Roger Baird
- Born: Gavin Roger Todd Baird 12 April 1960 (age 65) Kelso, Scotland

Rugby union career
- Position: Wing

Amateur team(s)
- Years: Team / Apps / (Points)
- Kelso

Provincial / State sides
- Years: Team / Apps / (Points)
- South of Scotland

International career
- Years: Team / Apps / (Points)
- 1979-81: Scotland 'B' / 4
- 1981-88: Scotland / 27 / (0)
- –: British and Irish Lions / 4 / (4)

Coaching career
- Years: Team
- Watsonians (Asst.)

= Roger Baird =

British Lions & Scotland international rugby union player

Roger Baird (born 12 April 1960 in Kelso, Scotland) is a former Scotland international rugby union player.

==Rugby Union career==

===Amateur career===

Baird attended St. Mary's School, Melrose and Merchiston Castle School in Edinburgh. Both schools are noted for producing strong rugby players, and he went on to play scrum-half for the Scottish Schools team.

He played for the full Kelso sevens team while still at Merchiston, collecting a Melrose winner's medal at 17. Bill McLaren considered him an exceptional sevens player.

===Provincial career===

Baird also played for the South of Scotland rugby union team. One odd feature of Baird's playing career was noted by Allan Massie:

"Extraordinarily he has not scored a try for Scotland, though he already holds the record number of tries for the South."

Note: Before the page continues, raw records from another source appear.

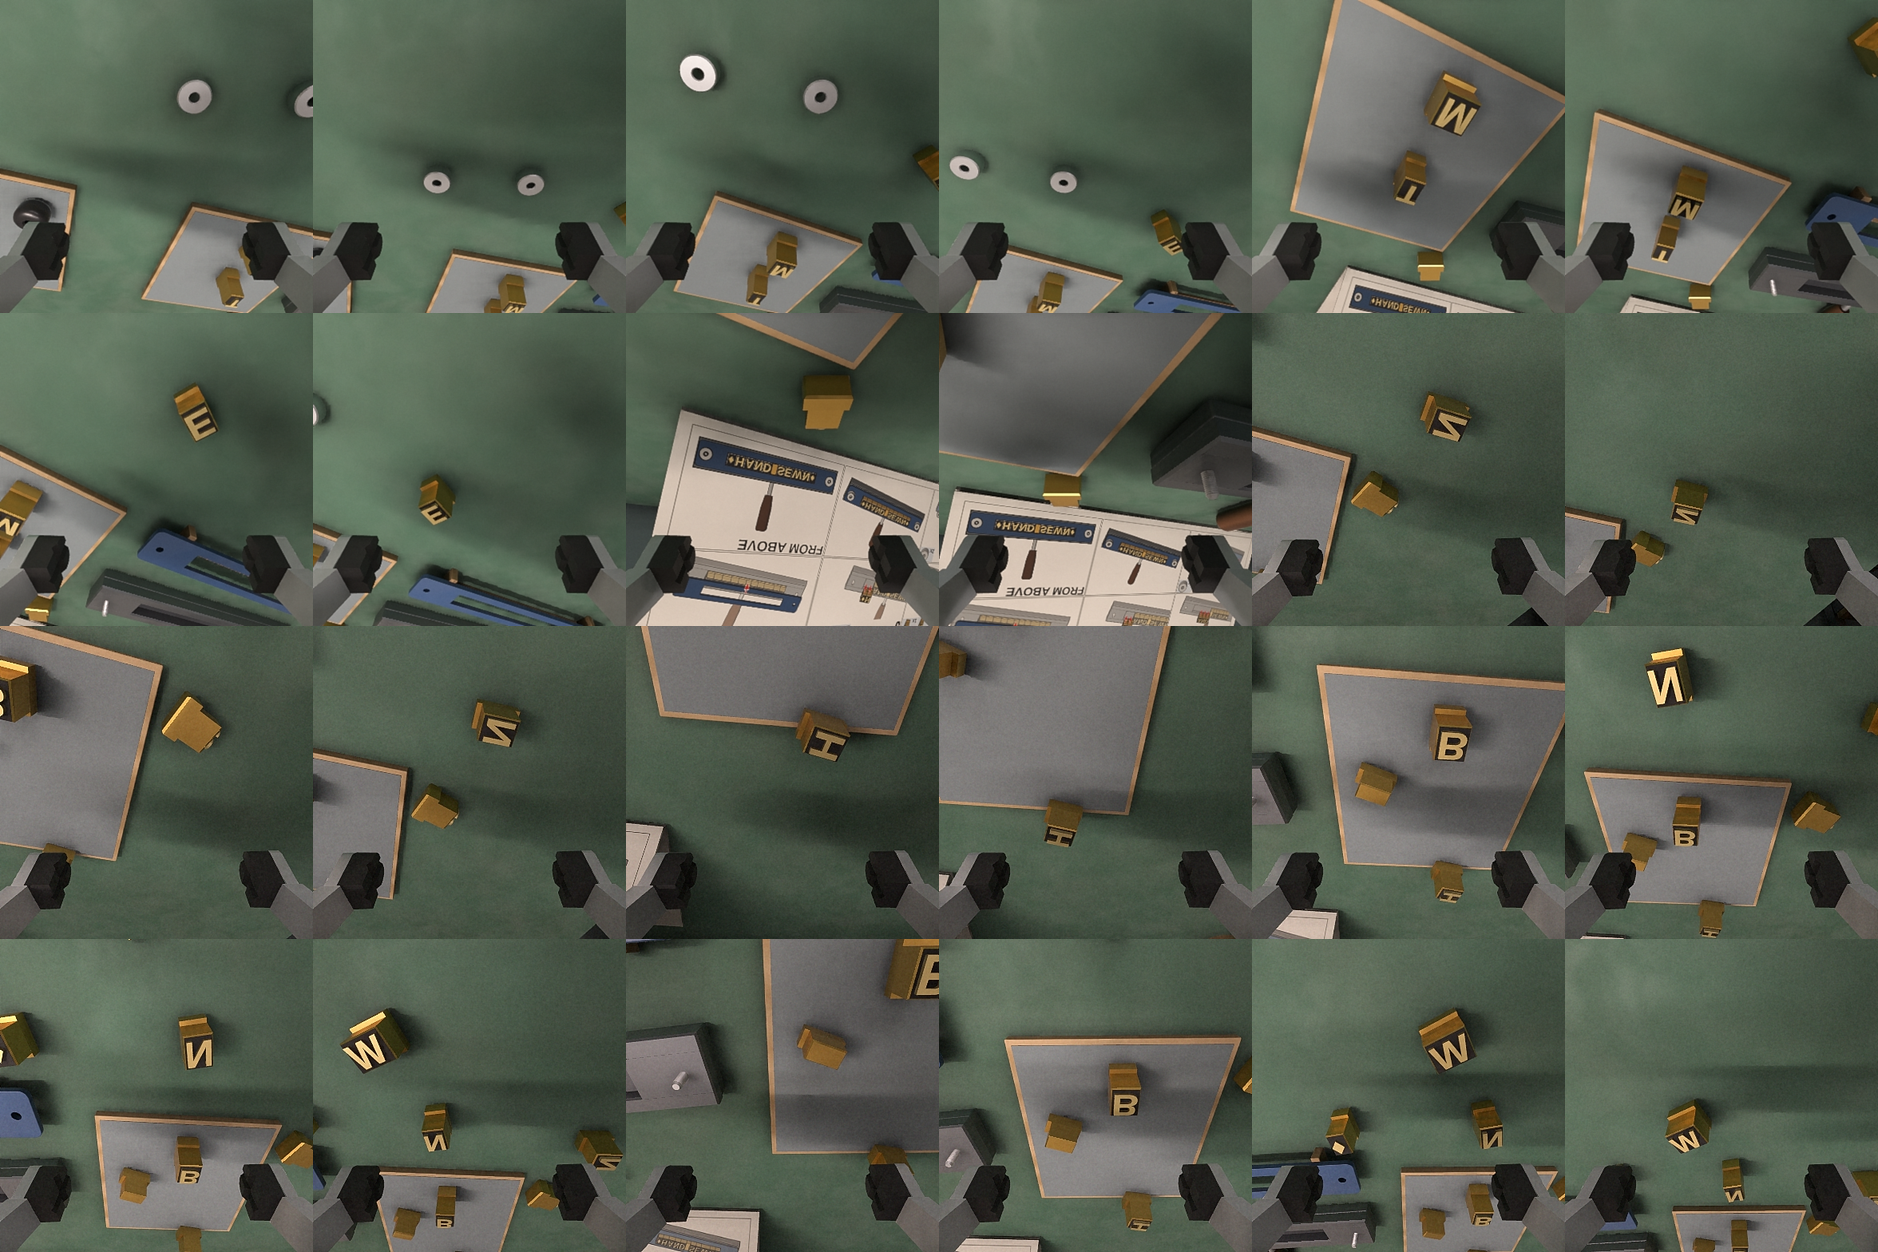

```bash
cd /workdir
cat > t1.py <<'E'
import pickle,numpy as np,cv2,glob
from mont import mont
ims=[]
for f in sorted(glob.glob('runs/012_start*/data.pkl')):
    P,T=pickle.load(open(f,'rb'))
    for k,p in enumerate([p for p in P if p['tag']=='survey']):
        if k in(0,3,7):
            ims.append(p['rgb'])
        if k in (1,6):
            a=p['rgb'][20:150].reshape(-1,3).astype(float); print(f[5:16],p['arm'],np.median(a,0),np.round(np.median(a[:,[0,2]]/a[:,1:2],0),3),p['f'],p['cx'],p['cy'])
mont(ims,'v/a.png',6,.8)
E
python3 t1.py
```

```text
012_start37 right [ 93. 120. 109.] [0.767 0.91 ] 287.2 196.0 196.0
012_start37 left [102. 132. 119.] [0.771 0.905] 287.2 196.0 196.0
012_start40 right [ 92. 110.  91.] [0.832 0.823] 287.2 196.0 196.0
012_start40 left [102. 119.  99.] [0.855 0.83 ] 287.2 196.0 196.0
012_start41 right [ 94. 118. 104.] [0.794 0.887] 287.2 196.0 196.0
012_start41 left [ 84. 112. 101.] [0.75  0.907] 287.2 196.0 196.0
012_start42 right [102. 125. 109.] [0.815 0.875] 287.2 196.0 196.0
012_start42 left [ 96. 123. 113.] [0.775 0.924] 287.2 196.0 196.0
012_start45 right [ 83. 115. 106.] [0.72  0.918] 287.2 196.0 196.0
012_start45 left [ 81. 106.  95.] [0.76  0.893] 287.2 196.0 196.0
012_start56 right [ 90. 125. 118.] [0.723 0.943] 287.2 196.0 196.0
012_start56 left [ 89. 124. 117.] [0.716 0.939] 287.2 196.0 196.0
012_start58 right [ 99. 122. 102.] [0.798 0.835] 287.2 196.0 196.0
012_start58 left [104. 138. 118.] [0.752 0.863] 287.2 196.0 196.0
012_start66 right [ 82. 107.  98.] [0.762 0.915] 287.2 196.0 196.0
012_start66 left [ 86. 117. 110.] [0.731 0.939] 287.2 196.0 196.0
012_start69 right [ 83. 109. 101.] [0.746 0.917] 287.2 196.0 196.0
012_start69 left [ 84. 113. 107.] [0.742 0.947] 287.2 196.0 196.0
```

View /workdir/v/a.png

===International career===

Within two years he was capped by Scotland B winning his first 'B' cap on 1 December 1979 against Ireland 'B'; and he won the first of his full senior caps for Scotland in the 24–15 win over at Murrayfield Stadium in 1981, replacing Bruce Hay. He won 27 caps in total playing on the wing for between 1981 and 1988.

A regular fixture on the left wing for Scotland, he went on the 1983 British Lions tour to New Zealand, playing in all four Tests, and scoring six tries in 11 appearances. In one of these tries in particularly wet weather, he slammed right into the billboards around the pitch.

Baird was very successful at District and Club level, and scored a number of times for the British Lions, including a test try against New Zealand in 1983, but never scored a try while representing Scotland.

===Coaching career===

He is a former team manager of Scotland U21s and is assistant coach to Kelso clubmate Gary Callander at Watsonians.

==Business career==

Baird is a grain merchant.

==Controversies==

Baird was invited as a guest speaker at the Glasgow University RFC 150th anniversary event held in Glasgow on 16 November 2019 where he made sexist remarks about some of the female rugby team players and racist remarks regarding a previous encounter with a person of Japanese origin.

Baird was heckled off the stage and the GURFC has since issued an apology for inviting him to speak, reiterating that they are a club which promotes inclusivity and diversity and that the remarks do not reflect the values or beliefs of the university or the Rugby Society.